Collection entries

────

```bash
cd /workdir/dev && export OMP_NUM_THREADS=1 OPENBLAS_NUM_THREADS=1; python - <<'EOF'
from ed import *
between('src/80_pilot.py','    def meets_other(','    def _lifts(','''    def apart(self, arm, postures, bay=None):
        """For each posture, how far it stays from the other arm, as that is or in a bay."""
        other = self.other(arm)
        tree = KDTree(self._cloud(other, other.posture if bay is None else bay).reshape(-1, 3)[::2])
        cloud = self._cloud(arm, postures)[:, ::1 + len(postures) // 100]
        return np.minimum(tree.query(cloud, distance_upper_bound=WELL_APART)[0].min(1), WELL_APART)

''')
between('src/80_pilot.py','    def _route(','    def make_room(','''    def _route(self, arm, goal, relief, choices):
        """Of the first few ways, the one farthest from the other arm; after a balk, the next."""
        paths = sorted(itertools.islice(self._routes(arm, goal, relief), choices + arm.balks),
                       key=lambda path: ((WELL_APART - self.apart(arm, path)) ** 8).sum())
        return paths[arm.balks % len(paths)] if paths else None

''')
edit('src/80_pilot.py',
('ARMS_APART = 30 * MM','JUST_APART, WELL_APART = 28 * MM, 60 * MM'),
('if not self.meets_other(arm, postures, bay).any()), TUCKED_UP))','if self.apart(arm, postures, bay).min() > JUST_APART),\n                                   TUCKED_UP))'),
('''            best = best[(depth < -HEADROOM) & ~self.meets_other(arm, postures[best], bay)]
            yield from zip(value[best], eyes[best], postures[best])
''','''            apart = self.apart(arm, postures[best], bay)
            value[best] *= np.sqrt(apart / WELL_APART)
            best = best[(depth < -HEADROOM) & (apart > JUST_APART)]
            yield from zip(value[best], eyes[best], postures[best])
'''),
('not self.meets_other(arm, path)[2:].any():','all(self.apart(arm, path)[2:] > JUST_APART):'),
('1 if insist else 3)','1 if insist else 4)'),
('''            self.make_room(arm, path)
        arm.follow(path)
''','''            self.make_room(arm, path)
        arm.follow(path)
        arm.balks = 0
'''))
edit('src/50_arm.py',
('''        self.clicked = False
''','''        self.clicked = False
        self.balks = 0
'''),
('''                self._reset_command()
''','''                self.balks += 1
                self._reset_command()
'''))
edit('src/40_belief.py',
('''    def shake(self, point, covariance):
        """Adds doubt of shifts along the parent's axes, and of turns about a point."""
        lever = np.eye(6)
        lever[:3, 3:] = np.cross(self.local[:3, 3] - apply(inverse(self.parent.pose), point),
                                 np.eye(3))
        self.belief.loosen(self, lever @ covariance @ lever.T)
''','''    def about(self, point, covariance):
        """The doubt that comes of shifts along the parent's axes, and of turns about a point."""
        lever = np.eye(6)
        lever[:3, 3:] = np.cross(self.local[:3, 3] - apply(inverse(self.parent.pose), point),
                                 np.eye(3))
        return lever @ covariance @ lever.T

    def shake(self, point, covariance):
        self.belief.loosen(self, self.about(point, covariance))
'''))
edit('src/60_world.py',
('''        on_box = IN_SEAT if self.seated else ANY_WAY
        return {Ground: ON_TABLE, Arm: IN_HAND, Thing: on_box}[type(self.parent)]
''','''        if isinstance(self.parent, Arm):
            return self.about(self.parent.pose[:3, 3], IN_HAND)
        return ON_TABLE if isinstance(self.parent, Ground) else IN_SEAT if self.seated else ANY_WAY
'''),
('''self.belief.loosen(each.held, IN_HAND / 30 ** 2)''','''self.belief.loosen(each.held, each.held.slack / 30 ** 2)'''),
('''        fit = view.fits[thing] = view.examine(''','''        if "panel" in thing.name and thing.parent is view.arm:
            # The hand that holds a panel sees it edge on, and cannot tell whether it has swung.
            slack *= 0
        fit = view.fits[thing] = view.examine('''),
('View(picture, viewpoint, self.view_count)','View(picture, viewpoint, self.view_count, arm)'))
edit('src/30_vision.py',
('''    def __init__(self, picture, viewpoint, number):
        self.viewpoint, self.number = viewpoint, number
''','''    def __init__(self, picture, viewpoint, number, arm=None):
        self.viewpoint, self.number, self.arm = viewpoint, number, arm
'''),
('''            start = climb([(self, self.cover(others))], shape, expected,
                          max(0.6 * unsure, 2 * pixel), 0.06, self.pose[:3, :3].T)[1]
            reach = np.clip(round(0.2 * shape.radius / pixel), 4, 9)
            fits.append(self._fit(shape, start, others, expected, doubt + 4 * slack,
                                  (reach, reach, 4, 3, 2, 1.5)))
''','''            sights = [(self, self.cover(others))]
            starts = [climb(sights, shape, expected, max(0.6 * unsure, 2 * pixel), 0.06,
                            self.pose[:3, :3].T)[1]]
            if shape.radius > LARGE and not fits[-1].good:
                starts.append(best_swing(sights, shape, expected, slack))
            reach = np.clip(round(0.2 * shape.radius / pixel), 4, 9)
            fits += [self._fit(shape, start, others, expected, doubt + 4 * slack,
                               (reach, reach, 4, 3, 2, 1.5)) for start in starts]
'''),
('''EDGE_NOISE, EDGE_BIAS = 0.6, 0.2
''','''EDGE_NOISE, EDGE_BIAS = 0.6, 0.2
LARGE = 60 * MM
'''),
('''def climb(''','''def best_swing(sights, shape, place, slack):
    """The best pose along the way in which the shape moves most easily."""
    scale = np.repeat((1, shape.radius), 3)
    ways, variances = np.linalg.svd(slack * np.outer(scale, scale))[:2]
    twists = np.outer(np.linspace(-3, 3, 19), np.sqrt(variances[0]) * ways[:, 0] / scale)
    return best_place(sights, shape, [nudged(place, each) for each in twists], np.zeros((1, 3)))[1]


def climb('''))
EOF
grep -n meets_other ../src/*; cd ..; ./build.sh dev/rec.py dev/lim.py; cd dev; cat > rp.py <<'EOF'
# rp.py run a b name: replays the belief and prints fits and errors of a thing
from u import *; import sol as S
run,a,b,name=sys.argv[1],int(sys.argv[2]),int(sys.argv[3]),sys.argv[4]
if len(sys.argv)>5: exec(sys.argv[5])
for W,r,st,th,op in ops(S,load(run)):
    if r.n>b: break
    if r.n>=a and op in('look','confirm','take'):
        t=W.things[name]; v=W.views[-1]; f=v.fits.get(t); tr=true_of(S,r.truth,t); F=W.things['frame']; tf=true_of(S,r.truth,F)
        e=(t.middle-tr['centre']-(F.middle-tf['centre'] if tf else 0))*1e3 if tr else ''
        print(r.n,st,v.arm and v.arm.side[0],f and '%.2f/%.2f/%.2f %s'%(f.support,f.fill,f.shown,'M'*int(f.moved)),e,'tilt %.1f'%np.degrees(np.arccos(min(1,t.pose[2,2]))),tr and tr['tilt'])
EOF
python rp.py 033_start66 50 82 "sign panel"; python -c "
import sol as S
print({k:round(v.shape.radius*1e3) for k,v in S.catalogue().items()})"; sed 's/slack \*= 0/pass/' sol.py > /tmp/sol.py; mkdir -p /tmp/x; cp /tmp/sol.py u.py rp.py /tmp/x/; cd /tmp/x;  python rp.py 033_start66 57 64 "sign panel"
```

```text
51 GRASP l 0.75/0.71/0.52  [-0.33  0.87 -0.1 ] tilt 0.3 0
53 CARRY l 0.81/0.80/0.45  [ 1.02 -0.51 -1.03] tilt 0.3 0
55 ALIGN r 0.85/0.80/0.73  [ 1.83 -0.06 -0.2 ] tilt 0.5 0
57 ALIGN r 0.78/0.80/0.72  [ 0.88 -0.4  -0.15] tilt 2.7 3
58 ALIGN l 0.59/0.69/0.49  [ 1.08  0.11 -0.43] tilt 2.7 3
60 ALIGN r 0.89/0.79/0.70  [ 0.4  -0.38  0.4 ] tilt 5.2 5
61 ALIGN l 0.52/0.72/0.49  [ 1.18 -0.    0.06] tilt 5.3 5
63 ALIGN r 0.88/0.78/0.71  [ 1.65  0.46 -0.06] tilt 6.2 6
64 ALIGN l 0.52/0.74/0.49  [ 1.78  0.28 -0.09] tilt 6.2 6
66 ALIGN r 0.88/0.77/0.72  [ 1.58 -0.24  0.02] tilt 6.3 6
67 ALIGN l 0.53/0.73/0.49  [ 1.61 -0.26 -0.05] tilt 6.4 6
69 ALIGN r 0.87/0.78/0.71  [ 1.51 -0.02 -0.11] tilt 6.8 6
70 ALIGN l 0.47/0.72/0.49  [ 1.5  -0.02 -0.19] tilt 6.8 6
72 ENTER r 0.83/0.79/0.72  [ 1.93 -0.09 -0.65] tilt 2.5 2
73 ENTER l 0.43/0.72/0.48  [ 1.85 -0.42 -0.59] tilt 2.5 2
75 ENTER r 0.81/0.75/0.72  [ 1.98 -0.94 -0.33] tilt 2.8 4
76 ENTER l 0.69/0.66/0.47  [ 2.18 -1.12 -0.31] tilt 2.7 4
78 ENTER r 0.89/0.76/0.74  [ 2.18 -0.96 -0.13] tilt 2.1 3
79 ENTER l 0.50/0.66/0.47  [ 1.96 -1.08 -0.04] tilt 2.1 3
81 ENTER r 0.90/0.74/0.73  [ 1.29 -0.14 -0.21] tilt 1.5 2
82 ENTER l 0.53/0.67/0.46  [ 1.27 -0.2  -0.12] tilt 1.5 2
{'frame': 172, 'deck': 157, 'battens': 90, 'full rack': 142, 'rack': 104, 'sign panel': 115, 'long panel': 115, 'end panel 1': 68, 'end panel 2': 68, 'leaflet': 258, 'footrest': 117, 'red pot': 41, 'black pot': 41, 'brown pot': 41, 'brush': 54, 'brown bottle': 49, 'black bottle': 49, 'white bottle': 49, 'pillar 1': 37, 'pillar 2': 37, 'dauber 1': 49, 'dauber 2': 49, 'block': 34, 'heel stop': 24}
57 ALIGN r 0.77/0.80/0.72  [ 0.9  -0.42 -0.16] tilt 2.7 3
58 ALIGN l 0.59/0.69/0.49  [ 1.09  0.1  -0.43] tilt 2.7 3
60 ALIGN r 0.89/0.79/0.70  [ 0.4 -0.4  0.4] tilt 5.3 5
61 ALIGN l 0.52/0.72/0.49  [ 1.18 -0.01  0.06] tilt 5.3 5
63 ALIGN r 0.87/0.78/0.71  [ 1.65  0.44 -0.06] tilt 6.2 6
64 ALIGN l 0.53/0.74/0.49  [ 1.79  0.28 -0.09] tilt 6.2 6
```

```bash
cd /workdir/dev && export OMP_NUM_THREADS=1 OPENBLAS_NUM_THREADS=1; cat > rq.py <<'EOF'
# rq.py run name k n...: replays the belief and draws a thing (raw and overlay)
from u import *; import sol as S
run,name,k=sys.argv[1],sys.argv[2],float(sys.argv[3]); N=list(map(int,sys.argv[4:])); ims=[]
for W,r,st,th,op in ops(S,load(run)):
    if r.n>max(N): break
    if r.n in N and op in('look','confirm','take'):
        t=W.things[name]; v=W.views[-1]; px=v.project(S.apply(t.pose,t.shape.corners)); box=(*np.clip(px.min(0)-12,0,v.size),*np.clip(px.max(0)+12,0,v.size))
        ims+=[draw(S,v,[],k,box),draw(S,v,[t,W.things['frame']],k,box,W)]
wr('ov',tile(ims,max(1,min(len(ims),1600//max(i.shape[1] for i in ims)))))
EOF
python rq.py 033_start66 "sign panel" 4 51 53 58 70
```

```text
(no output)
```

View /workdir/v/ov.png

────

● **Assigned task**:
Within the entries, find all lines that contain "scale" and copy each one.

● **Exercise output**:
    scale = np.repeat((1, shape.radius), 3)
    ways, variances = np.linalg.svd(slack * np.outer(scale, scale))[:2]
    twists = np.outer(np.linspace(-3, 3, 19), np.sqrt(variances[0]) * ways[:, 0] / scale)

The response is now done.